Marguerite de Valois (Margot) is a willfully indulgent young royal; beautiful, fashionable, and not-so-secretly promiscuous. She’ll go through with the marriage for God and country, reluctantly, but she has no intention of consummating it with a man she derisively sees as a King of goatherders. But once the treachery starts hitting the fan, Margot tries to play both sides – preserving Henri from outright betrayal while still remaining loyal to her brother, the King. This is seen as moral weakness, and a failure of loyalty, by her current lover, Guise (Miguel Bosé), and, faced with the intolerable prospect of an empty bed, she goes trolling through the streets in disguise for a likely suitor. And she finds a superb one – La Môle (a smoldering Vincent Perez). Unbeknownst to her, La Môle is a loyal Huguenot insurgent whose father was a great friend of Coligny’s. Knocking one off in the alley just a few feet from the crowded street, with her resourceful attendant Henriette de Nevers (Dominique Blanc; superb support in a tiny role) standing guard, Margot is had and had well, in, for both, unforgettable fashion. When the massacre starts, and La Môle is fiercely engaged with the relentless Catholic mercenary Coconnas (Claudio Amendola), he finds Margot’s chambers; she takes him in and sees that his copious wounds are tended to. Having recuperated over a day or so, he leaves the house, finds Coconnas, and they beat hell out of each other again. Taken for dead in a roundup of bodies en route to a mass grave, they are both discovered to be still alive by the court hangman (doing gravedigger duty as well), spared from the pit, and La Môle is nursed back to health by the hangman himself.
And so the film continues, an expertly orchestrated pageant of rise and fall, doom and redemption, enemy and new friend, sacrifice and betrayal, with an insistent barrage of conspiracies, partisan treachery, double-crosses, skewerings, throat slashings, poisonings and carnal couplings, all historically credible, all superbly acted, all thrillingly staged, shot, scored and edited.

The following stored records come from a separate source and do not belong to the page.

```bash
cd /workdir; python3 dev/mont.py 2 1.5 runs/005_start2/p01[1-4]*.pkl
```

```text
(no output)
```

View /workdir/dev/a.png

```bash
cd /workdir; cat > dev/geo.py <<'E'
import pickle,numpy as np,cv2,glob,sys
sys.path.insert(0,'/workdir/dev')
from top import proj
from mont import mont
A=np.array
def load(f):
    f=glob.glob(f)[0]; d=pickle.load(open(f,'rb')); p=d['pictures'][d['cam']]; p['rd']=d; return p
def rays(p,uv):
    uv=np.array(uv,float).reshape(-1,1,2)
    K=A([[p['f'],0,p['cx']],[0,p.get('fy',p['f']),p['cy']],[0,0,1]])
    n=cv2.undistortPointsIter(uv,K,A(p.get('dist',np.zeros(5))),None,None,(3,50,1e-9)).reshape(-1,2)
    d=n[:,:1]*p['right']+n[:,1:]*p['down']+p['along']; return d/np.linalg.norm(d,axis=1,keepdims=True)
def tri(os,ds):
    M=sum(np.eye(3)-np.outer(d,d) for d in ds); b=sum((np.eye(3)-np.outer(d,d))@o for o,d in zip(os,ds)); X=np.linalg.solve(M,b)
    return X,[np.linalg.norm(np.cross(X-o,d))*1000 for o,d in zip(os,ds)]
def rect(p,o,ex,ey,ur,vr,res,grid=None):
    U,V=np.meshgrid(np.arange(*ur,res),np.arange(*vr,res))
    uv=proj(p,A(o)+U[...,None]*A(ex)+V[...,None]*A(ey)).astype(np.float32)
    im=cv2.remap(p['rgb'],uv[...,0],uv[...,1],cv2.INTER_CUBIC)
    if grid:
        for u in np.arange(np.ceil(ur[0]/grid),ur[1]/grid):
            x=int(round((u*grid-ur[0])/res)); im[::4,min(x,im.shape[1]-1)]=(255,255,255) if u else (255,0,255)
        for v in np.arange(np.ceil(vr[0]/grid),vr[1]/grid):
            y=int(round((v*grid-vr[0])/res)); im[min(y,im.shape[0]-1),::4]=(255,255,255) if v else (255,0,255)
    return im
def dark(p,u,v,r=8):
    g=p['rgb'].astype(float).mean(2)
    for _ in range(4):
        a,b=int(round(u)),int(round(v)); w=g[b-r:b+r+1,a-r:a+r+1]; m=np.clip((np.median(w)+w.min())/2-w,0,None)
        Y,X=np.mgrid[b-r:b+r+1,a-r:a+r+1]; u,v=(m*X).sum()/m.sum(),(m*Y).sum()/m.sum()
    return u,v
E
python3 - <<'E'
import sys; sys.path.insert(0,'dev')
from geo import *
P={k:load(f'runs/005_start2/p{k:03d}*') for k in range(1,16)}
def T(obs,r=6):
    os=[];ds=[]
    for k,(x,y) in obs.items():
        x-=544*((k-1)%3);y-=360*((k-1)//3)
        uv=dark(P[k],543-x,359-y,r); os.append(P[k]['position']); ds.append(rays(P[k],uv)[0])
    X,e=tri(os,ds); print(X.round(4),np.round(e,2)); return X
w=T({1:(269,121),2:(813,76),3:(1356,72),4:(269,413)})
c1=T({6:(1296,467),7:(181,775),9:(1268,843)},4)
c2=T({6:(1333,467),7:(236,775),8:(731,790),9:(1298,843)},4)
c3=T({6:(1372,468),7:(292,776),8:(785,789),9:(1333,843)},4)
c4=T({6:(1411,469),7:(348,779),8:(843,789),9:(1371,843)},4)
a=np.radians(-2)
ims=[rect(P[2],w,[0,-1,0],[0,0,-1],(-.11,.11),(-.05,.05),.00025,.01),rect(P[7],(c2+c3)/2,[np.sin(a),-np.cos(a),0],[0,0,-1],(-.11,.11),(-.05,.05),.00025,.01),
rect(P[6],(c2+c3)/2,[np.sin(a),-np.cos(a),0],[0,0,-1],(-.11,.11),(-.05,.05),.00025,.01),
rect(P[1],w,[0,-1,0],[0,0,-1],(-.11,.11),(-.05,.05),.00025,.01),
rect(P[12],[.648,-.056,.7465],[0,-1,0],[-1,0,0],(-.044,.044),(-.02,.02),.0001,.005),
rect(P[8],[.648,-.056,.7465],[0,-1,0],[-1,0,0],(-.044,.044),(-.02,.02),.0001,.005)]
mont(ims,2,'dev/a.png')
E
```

This film, Michael Caton-Jones superb Rob Roy (1995), and Julie Taymor’s bleak and astonishing Titus (1999) are among my favorite historical epic potboilers. I recommend this film unreservedly, and only wish I could have alerted you to its earlier Siskel screenings sooner (though no one should have sat inside this weekend, I must admit). The DVD is available on Netflix (not streaming), and it shows up elsewhere from time to time. But see this film as big as you can as often as you can. It’s Patrice Chereau’s film masterpiece (the late Chereau also had an impressively vibrant theater and opera oeuvre as well), the last, and maybe best, of the non-CGI historical epics of the 20th century.